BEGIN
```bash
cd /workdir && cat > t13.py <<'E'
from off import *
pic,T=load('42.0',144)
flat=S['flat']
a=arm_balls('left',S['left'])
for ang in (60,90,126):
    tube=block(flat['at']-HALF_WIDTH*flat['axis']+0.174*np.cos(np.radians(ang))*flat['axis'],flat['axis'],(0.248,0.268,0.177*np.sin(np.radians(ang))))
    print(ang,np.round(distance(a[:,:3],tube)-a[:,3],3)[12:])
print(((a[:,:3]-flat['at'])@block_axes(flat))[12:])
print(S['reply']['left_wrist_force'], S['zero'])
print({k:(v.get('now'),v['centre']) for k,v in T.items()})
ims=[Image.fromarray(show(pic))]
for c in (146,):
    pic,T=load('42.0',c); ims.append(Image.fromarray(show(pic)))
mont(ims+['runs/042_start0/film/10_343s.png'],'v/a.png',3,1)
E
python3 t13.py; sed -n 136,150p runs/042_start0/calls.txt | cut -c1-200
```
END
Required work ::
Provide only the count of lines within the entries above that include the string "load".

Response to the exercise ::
2